Le transport pèse autant que la production. Un atoll isolé ne vit pas de son coprah si aucun navire n’y passe : la desserte maritime conditionne la filière tout entière, et le calendrier des goélettes rythme le travail des coprahculteurs.

Une cocoteraie plantée, pas spontanée

Les cocoteraies alignées que l’on voit sur les motu des atolls ne sont pas des formations naturelles. Ce sont des plantations, établies pour l’essentiel à partir du XIXe siècle, lorsque l’huile de coco est devenue une marchandise d’exportation recherchée.

Cette origine se lit dans le paysage. Un motu planté en cocotiers présente une végétation régulière et pauvre en espèces, très différente de la forêt littorale d’origine, qui associait plusieurs essences et abritait des colonies d’oiseaux marins.

Une filière soutenue

Le cours mondial de l’huile de coco est volatil et dépend de productions asiatiques sans commune mesure avec celle de la Polynésie. Laissée au seul marché, la coprahculture polynésienne ne serait pas viable, compte tenu des distances et du coût du transport inter-îles.

Un mécanisme territorial de soutien au prix d’achat du coprah existe donc, qui garantit au producteur une rémunération indépendante des variations mondiales. Ce dispositif est régulièrement débattu : il représente une charge publique, mais il constitue l’un des rares outils de maintien de la population dans les archipels éloignés.

Ce que le voyageur en voit

Sur les atolls, les séchoirs à coprah sont visibles depuis la route ou le lagon : des structures basses au toit mobile, que l’on ouvre au soleil et que l’on referme à la pluie. Les sacs empilés près des quais signalent l’approche d’une goélette.

L’odeur, elle, ne s’oublie pas : le coprah en séchage dégage un parfum sucré et gras très reconnaissable, qui imprègne les abords des séchoirs et les cales des navires.

Questions fréquentes sur le coprah

Qu’est-ce que le coprah exactement ?

C’est l’amande de la noix de coco, détachée de sa coque puis séchée.
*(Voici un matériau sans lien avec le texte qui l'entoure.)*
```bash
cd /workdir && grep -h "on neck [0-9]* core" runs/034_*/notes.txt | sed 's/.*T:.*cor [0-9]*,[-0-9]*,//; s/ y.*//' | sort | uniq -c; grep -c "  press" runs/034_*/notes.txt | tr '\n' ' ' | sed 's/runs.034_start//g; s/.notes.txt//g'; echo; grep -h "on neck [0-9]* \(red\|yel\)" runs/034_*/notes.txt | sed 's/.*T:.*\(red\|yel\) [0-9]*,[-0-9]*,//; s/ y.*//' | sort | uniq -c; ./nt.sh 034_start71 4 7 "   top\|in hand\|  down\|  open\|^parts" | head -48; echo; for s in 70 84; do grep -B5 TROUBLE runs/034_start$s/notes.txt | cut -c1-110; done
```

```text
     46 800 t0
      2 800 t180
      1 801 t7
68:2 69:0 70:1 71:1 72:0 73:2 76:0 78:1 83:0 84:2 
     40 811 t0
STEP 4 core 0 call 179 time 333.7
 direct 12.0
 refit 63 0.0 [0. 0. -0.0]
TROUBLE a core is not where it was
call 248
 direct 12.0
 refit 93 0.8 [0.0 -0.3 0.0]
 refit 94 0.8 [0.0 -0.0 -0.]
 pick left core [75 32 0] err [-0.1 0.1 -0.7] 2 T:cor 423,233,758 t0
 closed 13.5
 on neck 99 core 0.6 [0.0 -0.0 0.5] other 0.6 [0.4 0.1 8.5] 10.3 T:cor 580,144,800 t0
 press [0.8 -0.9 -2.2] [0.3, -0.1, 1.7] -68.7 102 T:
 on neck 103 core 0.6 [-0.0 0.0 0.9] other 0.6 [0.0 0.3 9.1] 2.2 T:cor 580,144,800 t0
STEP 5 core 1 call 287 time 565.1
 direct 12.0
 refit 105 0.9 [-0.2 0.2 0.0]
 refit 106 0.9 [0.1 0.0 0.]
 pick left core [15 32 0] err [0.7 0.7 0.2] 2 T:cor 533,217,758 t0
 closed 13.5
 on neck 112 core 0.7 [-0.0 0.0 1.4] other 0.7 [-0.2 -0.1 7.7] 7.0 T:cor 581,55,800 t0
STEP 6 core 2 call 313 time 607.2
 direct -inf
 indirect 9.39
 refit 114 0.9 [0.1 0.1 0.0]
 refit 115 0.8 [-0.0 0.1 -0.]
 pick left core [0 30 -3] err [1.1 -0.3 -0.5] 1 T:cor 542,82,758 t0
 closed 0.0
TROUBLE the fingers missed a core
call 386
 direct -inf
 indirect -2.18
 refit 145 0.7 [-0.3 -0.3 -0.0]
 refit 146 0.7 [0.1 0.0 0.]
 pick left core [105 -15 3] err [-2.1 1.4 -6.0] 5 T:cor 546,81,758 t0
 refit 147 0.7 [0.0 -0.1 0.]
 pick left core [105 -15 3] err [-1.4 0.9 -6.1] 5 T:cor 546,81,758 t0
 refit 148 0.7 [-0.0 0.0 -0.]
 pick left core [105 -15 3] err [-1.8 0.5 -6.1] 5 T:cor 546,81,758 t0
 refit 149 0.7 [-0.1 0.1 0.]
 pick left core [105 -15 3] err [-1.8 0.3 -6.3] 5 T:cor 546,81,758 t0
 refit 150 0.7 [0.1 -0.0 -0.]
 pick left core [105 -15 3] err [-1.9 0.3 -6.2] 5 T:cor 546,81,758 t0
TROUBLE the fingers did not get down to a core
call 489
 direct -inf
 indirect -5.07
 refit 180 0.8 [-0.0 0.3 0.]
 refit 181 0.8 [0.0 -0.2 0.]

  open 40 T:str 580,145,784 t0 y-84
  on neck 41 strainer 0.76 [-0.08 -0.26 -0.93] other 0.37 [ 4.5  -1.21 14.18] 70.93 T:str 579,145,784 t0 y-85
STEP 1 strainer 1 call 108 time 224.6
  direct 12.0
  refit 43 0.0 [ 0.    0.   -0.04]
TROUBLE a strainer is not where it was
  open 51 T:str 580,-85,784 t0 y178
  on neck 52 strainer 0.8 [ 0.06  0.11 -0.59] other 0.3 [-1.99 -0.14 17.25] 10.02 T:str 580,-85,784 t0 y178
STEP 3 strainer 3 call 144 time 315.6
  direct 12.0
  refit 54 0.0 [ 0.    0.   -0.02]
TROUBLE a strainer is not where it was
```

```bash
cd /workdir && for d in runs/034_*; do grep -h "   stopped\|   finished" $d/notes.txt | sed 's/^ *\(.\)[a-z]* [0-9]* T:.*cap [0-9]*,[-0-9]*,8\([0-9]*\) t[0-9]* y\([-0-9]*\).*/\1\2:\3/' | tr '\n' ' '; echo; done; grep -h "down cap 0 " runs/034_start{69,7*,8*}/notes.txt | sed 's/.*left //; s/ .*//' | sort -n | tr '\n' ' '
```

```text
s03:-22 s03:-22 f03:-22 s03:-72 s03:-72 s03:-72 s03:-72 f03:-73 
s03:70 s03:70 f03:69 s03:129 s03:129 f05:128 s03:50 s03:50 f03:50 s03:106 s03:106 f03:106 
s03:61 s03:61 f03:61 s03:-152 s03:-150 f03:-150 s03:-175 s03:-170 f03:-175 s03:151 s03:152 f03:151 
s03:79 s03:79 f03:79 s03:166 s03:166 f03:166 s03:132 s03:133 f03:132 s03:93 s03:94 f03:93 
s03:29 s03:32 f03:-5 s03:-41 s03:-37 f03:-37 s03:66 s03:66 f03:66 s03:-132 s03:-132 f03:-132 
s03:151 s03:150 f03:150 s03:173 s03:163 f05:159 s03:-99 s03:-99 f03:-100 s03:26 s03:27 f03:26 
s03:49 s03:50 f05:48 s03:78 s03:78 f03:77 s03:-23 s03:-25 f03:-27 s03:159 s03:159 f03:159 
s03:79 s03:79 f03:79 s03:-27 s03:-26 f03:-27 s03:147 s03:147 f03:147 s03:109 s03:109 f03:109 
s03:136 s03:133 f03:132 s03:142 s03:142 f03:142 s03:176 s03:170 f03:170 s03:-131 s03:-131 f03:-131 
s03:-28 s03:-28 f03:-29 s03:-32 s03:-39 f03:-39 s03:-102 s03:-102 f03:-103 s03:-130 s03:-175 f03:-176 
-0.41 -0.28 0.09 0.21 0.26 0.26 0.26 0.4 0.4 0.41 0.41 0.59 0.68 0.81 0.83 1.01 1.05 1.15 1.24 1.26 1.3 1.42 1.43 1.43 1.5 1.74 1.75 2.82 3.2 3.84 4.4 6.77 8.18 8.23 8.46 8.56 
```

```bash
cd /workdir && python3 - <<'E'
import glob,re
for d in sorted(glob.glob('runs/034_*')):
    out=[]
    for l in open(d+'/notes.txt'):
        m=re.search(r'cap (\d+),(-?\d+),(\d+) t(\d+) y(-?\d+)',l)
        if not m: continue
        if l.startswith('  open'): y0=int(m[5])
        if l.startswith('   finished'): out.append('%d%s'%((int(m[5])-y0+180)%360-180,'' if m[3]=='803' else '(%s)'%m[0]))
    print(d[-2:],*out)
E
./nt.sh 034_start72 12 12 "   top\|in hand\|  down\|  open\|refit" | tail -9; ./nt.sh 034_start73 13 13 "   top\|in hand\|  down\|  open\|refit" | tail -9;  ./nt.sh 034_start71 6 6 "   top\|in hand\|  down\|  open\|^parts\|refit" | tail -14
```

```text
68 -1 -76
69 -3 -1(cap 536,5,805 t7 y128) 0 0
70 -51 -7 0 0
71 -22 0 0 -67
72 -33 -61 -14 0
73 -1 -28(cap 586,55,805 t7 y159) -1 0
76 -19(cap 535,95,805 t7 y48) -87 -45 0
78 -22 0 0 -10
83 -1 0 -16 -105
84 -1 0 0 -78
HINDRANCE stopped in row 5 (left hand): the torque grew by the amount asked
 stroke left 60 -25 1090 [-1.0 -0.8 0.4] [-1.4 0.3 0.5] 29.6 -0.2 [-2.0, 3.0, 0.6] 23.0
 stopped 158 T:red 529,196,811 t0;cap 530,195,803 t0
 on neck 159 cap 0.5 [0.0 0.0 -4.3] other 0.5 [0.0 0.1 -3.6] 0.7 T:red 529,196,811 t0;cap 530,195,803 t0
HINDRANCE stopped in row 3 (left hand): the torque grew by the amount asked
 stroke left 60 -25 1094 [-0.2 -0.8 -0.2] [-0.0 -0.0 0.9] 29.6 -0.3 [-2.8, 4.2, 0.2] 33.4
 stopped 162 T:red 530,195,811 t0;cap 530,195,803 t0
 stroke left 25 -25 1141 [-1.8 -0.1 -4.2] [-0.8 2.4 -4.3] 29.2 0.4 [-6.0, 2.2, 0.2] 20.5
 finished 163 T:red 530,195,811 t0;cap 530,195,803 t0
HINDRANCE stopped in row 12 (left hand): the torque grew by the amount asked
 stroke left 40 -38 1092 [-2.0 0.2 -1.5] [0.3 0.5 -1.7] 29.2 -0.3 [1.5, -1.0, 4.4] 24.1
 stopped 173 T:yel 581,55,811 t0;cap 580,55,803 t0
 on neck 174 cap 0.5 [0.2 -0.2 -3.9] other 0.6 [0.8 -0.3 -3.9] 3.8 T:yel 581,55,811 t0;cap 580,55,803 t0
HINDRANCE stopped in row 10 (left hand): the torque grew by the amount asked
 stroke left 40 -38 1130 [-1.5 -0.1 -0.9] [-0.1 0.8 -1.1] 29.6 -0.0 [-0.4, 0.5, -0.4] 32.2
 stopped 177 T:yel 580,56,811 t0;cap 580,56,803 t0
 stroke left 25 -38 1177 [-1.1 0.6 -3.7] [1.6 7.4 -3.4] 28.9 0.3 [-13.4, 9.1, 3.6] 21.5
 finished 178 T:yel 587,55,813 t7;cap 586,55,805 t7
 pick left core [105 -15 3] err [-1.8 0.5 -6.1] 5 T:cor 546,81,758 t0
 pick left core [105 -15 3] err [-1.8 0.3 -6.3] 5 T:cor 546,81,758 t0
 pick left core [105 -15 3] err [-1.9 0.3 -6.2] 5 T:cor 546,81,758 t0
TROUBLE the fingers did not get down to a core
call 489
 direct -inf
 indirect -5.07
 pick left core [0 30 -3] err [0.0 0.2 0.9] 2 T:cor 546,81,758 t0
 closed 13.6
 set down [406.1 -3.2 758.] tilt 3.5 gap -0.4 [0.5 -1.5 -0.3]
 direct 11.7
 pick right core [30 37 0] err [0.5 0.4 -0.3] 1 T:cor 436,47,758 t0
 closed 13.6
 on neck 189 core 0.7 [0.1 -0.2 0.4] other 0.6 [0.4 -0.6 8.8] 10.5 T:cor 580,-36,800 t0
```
Elle n’est pas destinée à la consommation directe mais à l’extraction d’huile.

Le coprah sert-il à fabriquer le monoï ?

Indirectement, oui. L’huile de coco obtenue à partir du coprah constitue la base dans laquelle les fleurs de tiare sont mises à macérer pour produire le monoï.

La coprahculture existe-t-elle encore aujourd’hui ?

Oui, elle demeure une activité importante des atolls des Tuamotu, soutenue par un mécanisme territorial de prix. Elle a perdu la place centrale qu’elle occupait dans l’économie polynésienne avant le développement du tourisme et de la perliculture.